Details are coming into focus around what will be quite a strong storm for the Eastern Seaboard for Christmas Eve. Model guidance is in unanimous agreement for a strong band of showers and thunderstorms ahead of the cold front that could produce occasional damaging wind gusts during the afternoon and early evening hours. The good news is that this activity should get out of here by the time Santa is ready to make his rounds in the Lowcountry.
What to expect
Across the Lowcountry, expect scattered showers to begin the day. More notable, though, will be the winds. We’ll start the day with southerly gusts to around 20-25 MPH. As the low-level jet intensifies and moves overhead, though, expect sustained winds to kick up to around 20 MPH with gusts 35-40 MPH even well ahead of thunderstorms. This could blow around Christmas decorations, so consider bringing in the loose decorations so that they don’t come loose and head down the street. Winds will be a little gustier right along the coast, too. A Small Craft Advisory is in effect for Charleston Harbor, while the nearshore waters are under a Gale Warning.

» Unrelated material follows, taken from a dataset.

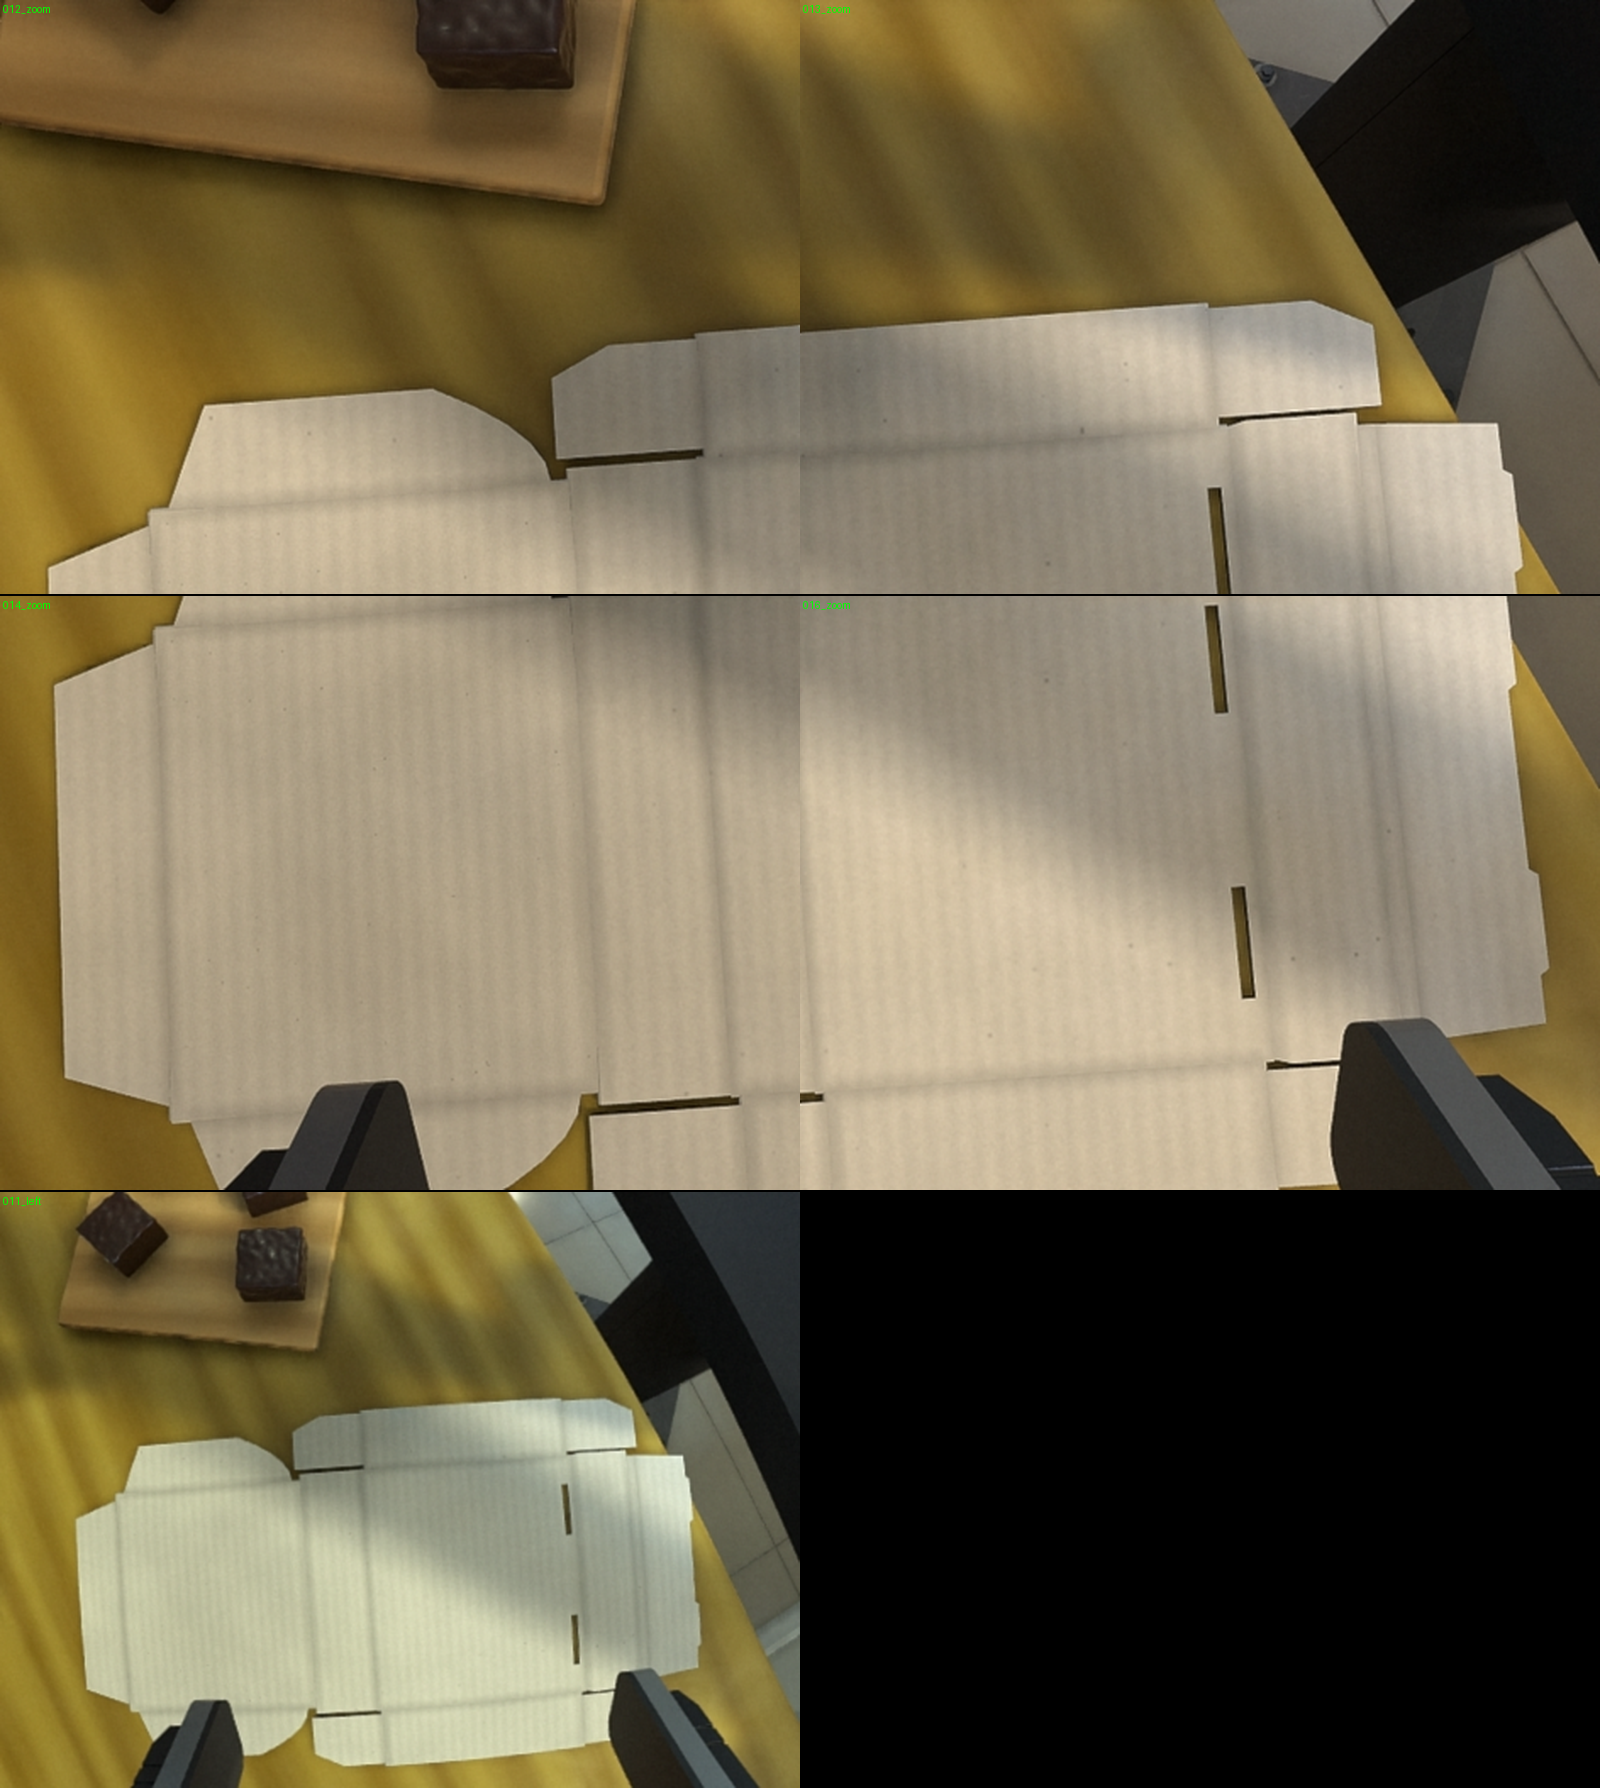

Temperatures will be quite mild compared to recent days, with highs topping out in the low 70s ahead of the rain and the cold front. Savor it — it’s gonna get downright cold on Christmas. (More on that in a sec.)
The pre-frontal line of thunderstorms should begin to approach the area in the late afternoon hours based on current model timings. These could be a bit on the strong side, so let’s talk about that.
Severe weather outlook
There will be a risk for severe weather across the Lowcountry on Thursday. The primary concern will be damaging winds, but a tornado or two cannot be ruled out along the line. The greatest risk of severe weather will be found generally east of Highway 52, with an enhanced risk for supercells and tornadoes further to our northeast along the Grand Strand and into eastern North Carolina.
The window for severe storms looks to open around 3PM near I-95 to 8PM at the coast. A lot depends on how much instability can develop ahead of the line, with the most instability likely developing near the coast. Still, the instability looks fairly weak. Additionally, cooler shelf waters certainly could act as a damper to the line as it moves to the coast, but the plentiful upper-air energy and wind shear should at least partially offset this and keep storms vigorous as they move to the coast.
Storms look to come to an end around midnight, with much, much cooler air to follow.
A lump of cold under the Christmas tree
Christmas is looking very, very chilly. Cloud cover will scour out, and very strong cold advection from an Arctic-sourced airmass will overcome the sunshine and limit highs to just the low 40s at best. Winds gusting 20-30 MPH will keep wind chills pinned in the mid-20s even at the height of the afternoon. If you’re headed out, layer up — this is easily the coldest air of the season, just in time to close the year.
Be ready for a hard freeze overnight Friday into Saturday morning, with lows dipping into the mid-20s. Temperatures will slowly moderate over the weekend, but will remain well below normal.